= Donaulied =

German drinking song about a rape

The Donaulied ("Danube song") is a German song (Lied) that, in most versions, describes the rape of a young woman sleeping on the bank of the Danube. It is frequently sung at festivities as a drinking song.

== Texts ==
The text of the Donaulied is the account of a man who walks along the bank of the Danube, where he finds a young woman sleeping. Depending on the version, he rapes her or he has consensual sex with her as she wakes up.

The earliest known text of the Donaulied was dated to 1850 by Johann Lewalter, who attributed it to the village of Guntershausen. This version went:
| German text | Translation |
| Einst ging ich am Ufer der Donau und fand Ein schlafendes Mädchen im weißem Gewand. | I once walked along the Danube and found A sleeping girl in a white dress. |
| Da stand ich ganz stille und rührte mich nicht Und schaute ihr immer ins schöne Gesicht. | I stood very still and did not move And gazed steadily into her beautiful face. |
| Da ward mir auf einmal mein Herzchen so schwer, Da hört ich das Rauschen der Donau nicht mehr. | All of a sudden my little heart became so heavy, All of a sudden I didn't hear the Danube's roar any more. |
| Und als nun das Mädchen vom Schlafe erwacht, Da war ja das Opfer der Liebe vollbracht. | And once the girl woke up from her sleep, The sacrifice of love had been accomplished. |
| Dass du wirst mein Weibchen und ich werd dein Mann!
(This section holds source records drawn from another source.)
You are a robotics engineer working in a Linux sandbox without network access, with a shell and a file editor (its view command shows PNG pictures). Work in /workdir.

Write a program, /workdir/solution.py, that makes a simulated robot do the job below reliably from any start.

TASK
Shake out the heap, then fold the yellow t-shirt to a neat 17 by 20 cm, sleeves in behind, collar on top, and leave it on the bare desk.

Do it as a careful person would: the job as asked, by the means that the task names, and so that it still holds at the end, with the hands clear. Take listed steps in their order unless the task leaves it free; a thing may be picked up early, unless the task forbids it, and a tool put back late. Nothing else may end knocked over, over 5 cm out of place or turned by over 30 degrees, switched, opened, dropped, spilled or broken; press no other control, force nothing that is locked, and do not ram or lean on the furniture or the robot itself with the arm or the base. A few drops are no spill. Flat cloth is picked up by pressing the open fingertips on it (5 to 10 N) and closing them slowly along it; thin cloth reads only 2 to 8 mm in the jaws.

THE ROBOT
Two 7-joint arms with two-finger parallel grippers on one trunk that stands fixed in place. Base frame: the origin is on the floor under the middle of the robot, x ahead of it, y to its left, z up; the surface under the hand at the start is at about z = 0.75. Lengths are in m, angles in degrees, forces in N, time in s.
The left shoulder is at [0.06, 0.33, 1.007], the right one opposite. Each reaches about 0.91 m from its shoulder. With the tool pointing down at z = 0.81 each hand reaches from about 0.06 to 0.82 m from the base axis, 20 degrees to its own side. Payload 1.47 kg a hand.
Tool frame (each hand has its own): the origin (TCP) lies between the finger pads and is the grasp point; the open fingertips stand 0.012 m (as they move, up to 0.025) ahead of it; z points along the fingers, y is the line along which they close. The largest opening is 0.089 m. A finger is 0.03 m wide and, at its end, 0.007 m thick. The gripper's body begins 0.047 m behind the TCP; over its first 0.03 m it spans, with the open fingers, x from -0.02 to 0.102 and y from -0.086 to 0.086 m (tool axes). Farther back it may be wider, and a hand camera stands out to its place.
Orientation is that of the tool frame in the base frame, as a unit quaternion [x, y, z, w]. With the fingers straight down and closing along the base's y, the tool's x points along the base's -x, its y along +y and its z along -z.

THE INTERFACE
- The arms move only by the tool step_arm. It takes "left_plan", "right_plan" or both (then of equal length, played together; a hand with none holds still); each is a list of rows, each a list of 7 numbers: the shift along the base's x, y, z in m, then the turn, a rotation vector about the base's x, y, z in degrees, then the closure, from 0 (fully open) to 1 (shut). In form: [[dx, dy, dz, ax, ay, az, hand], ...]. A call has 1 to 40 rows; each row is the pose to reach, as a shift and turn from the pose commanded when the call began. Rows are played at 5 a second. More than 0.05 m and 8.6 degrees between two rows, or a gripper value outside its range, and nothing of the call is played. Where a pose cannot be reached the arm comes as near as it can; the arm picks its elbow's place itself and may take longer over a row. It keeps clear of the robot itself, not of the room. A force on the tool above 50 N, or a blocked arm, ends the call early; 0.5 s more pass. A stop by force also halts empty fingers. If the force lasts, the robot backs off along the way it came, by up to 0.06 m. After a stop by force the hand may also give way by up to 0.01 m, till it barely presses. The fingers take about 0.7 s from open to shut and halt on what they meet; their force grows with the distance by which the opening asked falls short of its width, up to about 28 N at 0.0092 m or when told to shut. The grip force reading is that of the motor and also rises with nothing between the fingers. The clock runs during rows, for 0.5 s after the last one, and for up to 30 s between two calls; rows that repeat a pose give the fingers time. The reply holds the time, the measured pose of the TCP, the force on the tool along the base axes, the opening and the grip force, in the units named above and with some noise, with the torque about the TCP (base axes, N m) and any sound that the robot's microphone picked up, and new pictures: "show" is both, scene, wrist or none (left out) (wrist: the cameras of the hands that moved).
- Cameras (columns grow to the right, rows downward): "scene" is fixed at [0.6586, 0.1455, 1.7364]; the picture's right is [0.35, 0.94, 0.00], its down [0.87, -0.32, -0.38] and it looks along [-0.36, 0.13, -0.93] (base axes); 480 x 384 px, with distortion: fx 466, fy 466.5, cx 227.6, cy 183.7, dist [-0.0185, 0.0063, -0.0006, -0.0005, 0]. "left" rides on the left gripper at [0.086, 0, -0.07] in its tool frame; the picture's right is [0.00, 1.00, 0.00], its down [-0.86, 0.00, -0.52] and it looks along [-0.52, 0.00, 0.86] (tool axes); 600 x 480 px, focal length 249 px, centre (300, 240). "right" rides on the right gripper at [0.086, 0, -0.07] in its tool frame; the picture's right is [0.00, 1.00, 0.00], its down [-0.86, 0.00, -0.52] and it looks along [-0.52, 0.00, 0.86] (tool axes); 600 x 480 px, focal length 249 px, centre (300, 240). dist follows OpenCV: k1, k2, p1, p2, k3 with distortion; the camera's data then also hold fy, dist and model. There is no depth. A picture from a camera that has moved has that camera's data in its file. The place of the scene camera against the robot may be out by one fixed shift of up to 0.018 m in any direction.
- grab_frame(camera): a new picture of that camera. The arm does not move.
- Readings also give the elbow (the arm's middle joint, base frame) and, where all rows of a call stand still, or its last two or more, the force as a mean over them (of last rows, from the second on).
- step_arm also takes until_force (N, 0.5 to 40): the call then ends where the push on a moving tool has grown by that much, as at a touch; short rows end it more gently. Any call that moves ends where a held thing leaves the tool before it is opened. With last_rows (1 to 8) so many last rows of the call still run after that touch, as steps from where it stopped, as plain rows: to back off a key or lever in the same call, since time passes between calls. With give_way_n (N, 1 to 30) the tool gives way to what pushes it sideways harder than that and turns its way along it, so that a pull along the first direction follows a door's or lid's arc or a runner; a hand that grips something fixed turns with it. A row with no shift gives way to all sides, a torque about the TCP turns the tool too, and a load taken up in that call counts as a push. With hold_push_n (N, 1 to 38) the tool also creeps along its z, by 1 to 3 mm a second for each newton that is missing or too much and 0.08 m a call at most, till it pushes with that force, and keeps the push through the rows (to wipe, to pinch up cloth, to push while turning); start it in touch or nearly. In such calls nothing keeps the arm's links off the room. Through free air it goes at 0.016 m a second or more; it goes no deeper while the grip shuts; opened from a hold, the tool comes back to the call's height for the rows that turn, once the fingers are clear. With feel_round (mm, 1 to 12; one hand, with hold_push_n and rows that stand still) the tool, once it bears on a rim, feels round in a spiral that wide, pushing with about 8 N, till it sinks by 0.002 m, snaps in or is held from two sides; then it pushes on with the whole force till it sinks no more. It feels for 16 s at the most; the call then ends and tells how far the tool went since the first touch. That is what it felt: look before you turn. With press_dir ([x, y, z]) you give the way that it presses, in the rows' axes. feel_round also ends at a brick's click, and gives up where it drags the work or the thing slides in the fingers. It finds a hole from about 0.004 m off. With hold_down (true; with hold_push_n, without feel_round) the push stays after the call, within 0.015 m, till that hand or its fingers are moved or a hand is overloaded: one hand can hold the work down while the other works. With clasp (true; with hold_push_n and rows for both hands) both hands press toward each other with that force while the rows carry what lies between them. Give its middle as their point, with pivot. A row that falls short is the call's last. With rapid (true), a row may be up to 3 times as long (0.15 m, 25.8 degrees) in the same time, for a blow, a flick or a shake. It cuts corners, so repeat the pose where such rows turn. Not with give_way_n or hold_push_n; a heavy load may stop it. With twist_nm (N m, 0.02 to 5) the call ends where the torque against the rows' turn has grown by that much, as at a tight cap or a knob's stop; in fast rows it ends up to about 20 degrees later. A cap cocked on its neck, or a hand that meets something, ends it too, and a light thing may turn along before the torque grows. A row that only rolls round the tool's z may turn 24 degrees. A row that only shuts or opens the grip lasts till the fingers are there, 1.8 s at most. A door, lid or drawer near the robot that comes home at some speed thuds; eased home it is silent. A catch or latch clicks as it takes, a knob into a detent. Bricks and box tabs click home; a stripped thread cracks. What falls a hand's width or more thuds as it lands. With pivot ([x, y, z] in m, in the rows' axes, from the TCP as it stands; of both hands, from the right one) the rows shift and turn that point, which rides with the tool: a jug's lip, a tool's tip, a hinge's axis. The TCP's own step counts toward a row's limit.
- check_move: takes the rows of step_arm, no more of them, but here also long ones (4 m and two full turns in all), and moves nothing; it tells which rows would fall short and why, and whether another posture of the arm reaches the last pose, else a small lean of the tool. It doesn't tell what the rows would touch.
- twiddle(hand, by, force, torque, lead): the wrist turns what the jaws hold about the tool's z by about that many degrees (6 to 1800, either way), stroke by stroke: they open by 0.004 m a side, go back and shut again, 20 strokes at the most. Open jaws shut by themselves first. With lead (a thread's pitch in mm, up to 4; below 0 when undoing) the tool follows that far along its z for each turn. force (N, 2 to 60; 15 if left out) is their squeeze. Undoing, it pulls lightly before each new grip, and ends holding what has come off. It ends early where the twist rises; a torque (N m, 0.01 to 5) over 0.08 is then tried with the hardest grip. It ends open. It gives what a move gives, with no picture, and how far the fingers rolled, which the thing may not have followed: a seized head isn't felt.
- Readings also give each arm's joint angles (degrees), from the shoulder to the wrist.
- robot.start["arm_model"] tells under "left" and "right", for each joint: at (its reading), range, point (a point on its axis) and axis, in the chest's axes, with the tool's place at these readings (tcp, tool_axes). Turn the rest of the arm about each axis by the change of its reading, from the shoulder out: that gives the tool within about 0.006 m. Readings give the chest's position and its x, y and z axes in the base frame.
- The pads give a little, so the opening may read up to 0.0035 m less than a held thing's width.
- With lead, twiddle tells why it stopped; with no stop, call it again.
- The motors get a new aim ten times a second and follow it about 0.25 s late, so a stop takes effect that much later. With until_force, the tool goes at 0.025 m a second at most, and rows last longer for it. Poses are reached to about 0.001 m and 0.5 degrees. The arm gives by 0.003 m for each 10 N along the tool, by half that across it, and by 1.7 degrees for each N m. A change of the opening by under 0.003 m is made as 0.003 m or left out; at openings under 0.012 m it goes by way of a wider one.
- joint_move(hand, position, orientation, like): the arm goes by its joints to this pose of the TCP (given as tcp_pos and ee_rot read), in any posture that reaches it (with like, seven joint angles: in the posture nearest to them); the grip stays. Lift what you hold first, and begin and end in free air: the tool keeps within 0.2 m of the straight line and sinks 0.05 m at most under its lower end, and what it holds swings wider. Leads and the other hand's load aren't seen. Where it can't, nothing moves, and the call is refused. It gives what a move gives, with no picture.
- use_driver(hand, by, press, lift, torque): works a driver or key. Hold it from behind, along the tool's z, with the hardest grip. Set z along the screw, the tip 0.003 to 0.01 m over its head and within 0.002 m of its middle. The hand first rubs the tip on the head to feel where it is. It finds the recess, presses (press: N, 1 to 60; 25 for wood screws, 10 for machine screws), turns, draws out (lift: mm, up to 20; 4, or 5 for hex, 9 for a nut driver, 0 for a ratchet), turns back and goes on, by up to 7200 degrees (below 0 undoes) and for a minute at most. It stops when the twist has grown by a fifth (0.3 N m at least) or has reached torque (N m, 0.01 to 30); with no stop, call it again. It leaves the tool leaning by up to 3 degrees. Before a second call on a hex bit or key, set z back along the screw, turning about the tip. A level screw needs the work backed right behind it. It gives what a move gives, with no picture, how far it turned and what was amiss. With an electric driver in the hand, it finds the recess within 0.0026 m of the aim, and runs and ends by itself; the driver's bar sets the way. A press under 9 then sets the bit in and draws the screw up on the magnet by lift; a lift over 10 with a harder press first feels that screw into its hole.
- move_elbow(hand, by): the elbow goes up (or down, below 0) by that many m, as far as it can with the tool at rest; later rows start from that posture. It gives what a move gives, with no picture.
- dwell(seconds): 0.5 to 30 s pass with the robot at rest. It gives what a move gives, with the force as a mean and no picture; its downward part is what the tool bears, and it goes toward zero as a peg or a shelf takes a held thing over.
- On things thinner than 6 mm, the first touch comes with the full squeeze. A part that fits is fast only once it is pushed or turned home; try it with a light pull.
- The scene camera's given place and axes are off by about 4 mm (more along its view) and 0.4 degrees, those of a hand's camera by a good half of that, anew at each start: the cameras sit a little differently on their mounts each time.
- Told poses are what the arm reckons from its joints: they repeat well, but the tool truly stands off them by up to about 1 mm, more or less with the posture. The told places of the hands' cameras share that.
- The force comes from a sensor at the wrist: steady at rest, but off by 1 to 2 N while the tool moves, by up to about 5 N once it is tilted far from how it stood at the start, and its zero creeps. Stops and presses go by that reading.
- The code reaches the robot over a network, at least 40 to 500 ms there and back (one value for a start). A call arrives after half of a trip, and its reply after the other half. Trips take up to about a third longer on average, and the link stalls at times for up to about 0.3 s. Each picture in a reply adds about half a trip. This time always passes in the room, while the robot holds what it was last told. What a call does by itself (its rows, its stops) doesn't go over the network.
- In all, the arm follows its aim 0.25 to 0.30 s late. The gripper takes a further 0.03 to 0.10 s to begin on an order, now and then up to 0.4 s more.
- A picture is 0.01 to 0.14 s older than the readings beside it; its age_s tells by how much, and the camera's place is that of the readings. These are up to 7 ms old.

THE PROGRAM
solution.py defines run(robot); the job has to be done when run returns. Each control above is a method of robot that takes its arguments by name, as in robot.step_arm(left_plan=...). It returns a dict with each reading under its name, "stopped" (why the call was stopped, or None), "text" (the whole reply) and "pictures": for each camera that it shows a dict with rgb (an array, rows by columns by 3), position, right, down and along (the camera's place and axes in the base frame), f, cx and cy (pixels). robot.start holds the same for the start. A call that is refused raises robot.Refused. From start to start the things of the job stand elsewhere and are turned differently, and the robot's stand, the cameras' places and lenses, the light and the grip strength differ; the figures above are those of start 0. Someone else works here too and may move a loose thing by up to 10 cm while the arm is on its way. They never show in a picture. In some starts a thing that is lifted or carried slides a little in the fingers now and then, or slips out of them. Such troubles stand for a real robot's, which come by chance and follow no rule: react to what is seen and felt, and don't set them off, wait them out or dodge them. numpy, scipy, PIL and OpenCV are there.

Und übrigens geht es die Leute nichts an. | So that you become my little wife and I your husband! And besides, this does not concern anybody else. |
| Dass du bist mein Weibchen, des bin ich so froh, Das verdanken wir beide ner hüpfenden Floh. | For that you are my little wife, I am so glad, That we both owe to a hopping flea. |
A longer version published by Tobias Krummschnabel in 1870 portrays the sex as consensual. Many other versions of the text exist, some of which are very sexually explicit; these versions may date to the First World War. Most portray the encounter as a rape, especially those published prior to 2012. In that year, the Schlager music singer Mickie Krause released an album of party songs including a consensual version of the Donaulied.

One of the cruder versions of the Donaulied, made available in 2020 by the German student Corinna Schütz as part of a petition against sexual violence in songs, has the encounter end like this, after the woman complains that her rapist has made her pregnant and that she can't afford any more children:
| German text | Translation |
| Du saublöde Schlampe, was denkst du von mir Oh oh oh olalala Ich trage doch immer den Gummi bei mir Oh oh oh olalala | You fucking stupid slut, what do you think of me? Oh oh oh olalala I've always got a rubber on me Oh oh oh olalala |
| Ich steh auf der Brücke und wink mit dem Hut Oh oh oh olalala Hier hast du nen Heller, der Fick der war gut Oh oh oh olalala | I stand on the bridge and wave with my hat Oh oh oh olalala Here's a coin for you, that was a good fuck Oh oh oh olalala |
| Und die Moral von der Geschicht Oh oh oh olalala Schlafende Mädchen die vögelt man nicht Oh oh oh olalala | And the moral of the story is Oh oh oh olalala Sleeping girls are not for fucking Oh oh oh olalala |

== Reception in Germany ==
The Donaulied has been sung "for generations" during festivities in Germany, and is reproduced in song text collections of the Oktoberfest and other beer festivals. It is part of a tradition of sexually explicit drinking songs in Germany, most of which have long been considered insignificant and were not covered by scholars of popular music, except for a brief period of interest in the 1920s.

In May 2020, the Donaulied became the subject of public debate in Germany as the Passau student Corinna Schütz launched an online petition against "beer tent sexism". The petition asked people to stop singing the song because it normalized and glorified sexual violence against women. By 2 June, more than 23,000 people had signed the petition, but Schütz also received death threats and other hate-filled messages in response to her petition.